The Many Effects of Fibromyalgiac Syndrome Led Sufferer to Central Mexico

When you are one of the “lucky” ones diagnosed with the neuromuscular illness known as Fibromyalgia Syndrome, you immediately become convinced of many things. One is you wonder just where are you going to get the money to fund this illness and second is where you could possibly live where the symptoms would not be in the “on” position all the time.
When I was diagnosed in 1993, I was told the only hope was to find the right “cocktail” of drugs that would help relieve the symptoms because where I was living, the Midwest, was one of the worst places in the United States for people stricken with Fibromyalgia Syndrome or FMS.

The pain, fatigue, and sleep disorder of FMS is exacerbated by several factors among which is bad weather. The frequently changing weather fronts; cold, snowy weather; hot, humid weather were all reasons which make many of us sufferers, myself included, live in a constant state of pain and fatigue. We lived on the Kansas side of Kansas City-Tornado Alley. I could not win even with all the drugs.

In addition, the deal is that you get to the point where your body no longer tolerates the drugs. They stop working, and then what are you going to do?

Another issue, sometimes more serious than the illness itself, is the psychological state in which you find yourself because of this illness.

You are essentially stricken with something for which there will probably be no cure this side of heaven. You try to take a bevy of prescription drugs. Soon, you reach a point of not being able to afford them any longer or they just stop working. It doesn’t take long to understand why people want to “end it all”. The pain, the nonstop, never-ending pain and fatigue make you wonder why you should keep on living.

This is the most dangerous part of this “nonlethal” illness. The illness itself isn’t terminal but it makes you want to die. You get to where you can no longer take another day of all the symptoms.
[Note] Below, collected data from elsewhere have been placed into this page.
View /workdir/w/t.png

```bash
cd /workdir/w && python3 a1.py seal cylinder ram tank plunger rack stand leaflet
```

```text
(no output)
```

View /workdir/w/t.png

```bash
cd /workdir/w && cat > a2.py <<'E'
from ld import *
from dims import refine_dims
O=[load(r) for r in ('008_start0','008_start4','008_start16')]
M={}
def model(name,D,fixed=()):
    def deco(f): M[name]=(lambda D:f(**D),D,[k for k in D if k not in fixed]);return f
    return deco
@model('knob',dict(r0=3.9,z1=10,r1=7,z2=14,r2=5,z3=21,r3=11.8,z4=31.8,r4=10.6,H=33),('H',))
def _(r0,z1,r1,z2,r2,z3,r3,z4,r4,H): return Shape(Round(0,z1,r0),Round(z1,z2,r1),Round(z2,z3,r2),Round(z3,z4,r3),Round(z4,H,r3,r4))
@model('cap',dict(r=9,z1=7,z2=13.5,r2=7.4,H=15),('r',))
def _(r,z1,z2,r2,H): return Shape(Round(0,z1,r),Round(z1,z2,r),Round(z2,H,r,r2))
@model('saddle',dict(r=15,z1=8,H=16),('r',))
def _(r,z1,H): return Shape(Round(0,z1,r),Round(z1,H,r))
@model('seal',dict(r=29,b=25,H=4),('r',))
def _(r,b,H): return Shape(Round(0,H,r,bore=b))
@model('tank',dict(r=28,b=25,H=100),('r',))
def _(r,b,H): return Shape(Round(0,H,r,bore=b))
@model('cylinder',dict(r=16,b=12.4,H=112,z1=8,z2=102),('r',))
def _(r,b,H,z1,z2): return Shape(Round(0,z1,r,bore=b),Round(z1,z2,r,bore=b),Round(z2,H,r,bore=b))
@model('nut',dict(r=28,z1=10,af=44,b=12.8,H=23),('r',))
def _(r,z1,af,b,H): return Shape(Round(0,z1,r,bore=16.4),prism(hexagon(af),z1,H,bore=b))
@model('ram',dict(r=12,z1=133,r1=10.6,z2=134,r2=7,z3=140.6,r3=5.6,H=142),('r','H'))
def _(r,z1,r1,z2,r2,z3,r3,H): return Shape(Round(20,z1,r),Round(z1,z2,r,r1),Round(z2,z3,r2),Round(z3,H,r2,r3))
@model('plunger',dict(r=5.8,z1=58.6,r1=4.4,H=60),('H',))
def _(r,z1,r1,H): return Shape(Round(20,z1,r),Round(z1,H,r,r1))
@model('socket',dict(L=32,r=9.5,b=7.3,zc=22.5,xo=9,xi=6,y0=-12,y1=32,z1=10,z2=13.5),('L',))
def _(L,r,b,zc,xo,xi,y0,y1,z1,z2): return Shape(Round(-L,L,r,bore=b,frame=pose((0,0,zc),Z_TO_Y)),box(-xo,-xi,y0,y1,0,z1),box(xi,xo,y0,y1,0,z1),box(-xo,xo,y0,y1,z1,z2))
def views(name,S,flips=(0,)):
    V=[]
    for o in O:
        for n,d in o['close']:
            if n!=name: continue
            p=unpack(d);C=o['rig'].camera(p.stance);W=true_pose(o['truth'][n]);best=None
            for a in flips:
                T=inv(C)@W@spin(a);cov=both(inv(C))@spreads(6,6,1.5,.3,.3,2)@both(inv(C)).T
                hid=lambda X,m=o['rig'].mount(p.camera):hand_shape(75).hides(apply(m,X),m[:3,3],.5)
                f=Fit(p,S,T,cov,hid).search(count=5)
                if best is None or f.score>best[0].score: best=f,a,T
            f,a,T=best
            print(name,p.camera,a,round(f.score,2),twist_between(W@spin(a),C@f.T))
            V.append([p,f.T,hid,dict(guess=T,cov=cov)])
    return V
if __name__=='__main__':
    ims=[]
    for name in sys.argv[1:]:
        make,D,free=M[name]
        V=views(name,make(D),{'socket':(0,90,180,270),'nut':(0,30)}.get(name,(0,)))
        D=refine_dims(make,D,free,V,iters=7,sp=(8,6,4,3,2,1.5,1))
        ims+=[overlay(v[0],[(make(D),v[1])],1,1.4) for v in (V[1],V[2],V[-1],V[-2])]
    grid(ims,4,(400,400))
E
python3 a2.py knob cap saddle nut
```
I think my doctor began to realize I was at that point and began making suggestions. When he saw that even Prozac wasn’t helping my depression and the depression was going from bad to worse, he took action.

I “happened” to have a doctor whose brother is a professor of Engineering at one of the Universities in Central Mexico. My doctor had visited Central Mexico on numerous occasions to see his brother. One time, he was marveling at the stability of the Central Mexican climate when he had a “light bulb” go off in his head. He came back to help that “light bulb” come on in my head.

Since I was having such issues with the weather, and what I needed was a stable climate that would help to minimize my weather-activated symptoms, he suggested that I try the expatriating gig to Central Mexico. He reasoned, and correctly, that with far fewer weather fronts in a two-season area of the world, that even the drugs would begin to work again.

Central Mexico, where we live (Guanajuato), has two seasons. We have the dry season and the wet season. The rainy season lasts for about 10 weeks with the rest of the year dry as a bone.

Was this an FMS paradise or what?

The wet season, being so short, is far easier to handle than having bad weather in Kansas year-round. Doctor Randolph was correct that, since in the dry season I have to take fewer drugs, when the rains do come I could increase the FMS medications. They’ve become effective once again in handling the symptoms.

If you are a fellow FMS-sufferer, I know exactly what you are thinking. You are dealing with feelings of such hopelessness that there is nothing you can do so what is the point of even considering the possibility of expatriating to Mexico? I know. I was there too. My wife and I had a life, of sorts, and had not a clue at the time that we could pull something like this off-move to Central Mexico?

However, we both had to sit down, eyeball to eyeball, and ask ourselves this question:

“Just what sort of life were we living in America with an illness in which the drugs, after taking them for 10 years, were no longer working. Besides, we could no longer afford them. I was feeling like my life was essentially over at the age of forty-five.”

Was that sort of life worth living? Why go on?

Therefore, we set out to discover what it would take to move to that place on the planet. No matter what that meant-and at the time we were clueless-we would do it if it meant we could get our lives back. And it was an issue of “we” and not just “me”.

We made that move after some intensive research and a fact-finding trip to Guanajuato. We discovered that my Social Security Disability was more than enough to cover living expenses as well as medical care. The biggest hurdle was not the logistics but getting over the mental hurdle that life was still worth pursuing and there was still a place on earth where life could begin again.

That is what people with FMS need. We need to realize that life is not over because of this illness and that there is a place left on this earth where we can start over again.

There is quality of life waiting in Central Mexico.